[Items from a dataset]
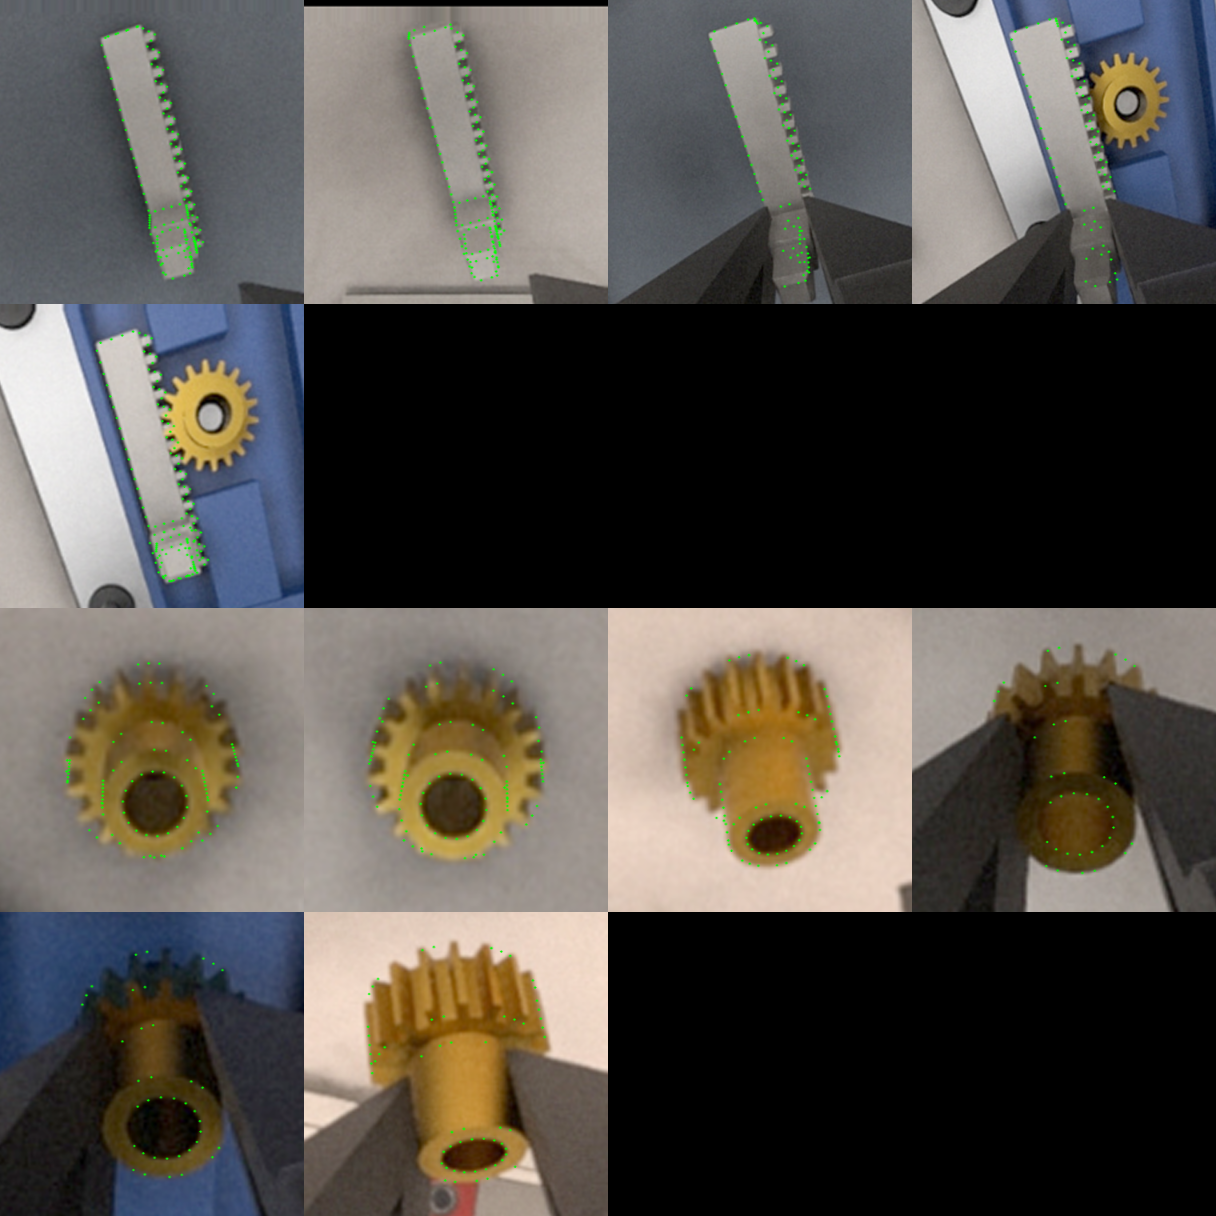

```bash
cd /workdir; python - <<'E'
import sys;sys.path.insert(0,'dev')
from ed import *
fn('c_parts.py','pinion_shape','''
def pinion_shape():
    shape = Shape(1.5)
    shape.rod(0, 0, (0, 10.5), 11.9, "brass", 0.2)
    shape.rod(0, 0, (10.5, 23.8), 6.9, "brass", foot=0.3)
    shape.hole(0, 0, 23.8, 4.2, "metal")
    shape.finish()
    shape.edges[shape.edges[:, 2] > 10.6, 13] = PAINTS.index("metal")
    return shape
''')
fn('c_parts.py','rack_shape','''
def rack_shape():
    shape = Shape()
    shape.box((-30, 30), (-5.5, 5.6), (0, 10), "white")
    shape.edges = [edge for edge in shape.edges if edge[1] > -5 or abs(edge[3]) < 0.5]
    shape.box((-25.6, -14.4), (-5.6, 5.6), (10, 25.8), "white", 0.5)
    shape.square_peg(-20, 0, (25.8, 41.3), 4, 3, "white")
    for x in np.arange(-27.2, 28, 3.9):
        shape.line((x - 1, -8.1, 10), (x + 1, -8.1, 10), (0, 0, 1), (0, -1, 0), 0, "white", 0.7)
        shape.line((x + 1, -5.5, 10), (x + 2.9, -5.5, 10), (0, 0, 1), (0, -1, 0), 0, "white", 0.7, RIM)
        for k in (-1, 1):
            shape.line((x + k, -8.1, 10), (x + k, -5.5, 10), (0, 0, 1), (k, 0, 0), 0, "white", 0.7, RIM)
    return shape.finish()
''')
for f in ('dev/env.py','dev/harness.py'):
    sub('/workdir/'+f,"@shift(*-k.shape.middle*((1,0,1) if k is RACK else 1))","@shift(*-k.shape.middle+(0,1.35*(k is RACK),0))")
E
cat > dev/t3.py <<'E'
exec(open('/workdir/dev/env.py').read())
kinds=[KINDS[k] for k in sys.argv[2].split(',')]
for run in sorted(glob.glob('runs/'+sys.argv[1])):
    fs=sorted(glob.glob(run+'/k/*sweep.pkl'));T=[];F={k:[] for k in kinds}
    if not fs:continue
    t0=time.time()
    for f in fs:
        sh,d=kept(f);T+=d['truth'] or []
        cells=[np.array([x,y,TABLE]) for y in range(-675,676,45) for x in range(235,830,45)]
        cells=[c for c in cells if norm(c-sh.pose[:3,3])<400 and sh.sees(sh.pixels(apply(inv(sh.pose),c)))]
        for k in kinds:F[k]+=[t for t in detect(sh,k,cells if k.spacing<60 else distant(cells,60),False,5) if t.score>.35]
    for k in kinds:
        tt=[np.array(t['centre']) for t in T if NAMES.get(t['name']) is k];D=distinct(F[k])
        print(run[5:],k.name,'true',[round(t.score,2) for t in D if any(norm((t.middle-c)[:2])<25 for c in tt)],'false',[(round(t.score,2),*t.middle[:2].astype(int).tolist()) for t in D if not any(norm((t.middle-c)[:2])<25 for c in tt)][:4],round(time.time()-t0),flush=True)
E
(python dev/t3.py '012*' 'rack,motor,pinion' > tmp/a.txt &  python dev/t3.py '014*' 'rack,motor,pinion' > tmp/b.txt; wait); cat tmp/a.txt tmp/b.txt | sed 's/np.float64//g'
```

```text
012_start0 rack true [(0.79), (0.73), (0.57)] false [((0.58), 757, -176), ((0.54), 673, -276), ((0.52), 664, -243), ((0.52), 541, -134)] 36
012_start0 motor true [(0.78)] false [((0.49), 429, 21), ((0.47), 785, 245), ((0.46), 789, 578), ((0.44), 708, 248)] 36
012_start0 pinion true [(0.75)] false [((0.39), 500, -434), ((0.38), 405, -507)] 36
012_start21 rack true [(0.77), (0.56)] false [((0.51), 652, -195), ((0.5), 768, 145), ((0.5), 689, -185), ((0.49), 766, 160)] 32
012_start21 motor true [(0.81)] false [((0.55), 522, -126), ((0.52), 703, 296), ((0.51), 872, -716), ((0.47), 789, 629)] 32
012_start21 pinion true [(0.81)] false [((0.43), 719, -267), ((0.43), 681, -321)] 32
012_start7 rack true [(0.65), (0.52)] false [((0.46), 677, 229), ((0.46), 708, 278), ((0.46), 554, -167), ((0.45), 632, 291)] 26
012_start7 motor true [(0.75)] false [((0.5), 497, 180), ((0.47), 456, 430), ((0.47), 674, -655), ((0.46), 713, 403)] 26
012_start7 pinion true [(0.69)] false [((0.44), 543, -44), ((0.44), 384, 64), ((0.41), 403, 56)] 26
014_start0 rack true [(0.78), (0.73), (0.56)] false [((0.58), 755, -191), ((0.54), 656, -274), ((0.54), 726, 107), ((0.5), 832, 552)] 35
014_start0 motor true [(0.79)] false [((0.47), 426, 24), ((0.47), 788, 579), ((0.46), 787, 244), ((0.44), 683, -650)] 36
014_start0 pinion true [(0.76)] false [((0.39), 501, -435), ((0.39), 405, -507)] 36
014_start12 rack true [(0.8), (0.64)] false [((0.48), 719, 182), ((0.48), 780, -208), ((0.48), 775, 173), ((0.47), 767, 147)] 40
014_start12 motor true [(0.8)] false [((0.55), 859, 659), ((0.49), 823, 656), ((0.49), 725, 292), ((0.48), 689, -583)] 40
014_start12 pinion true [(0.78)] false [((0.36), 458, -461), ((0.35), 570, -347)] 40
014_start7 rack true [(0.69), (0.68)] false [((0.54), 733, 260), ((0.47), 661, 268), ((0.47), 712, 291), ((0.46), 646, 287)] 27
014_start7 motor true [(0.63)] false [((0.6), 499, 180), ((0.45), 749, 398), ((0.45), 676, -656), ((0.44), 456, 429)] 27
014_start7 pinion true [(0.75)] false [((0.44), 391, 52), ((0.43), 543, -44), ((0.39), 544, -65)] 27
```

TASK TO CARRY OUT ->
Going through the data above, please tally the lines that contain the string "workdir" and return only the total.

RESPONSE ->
3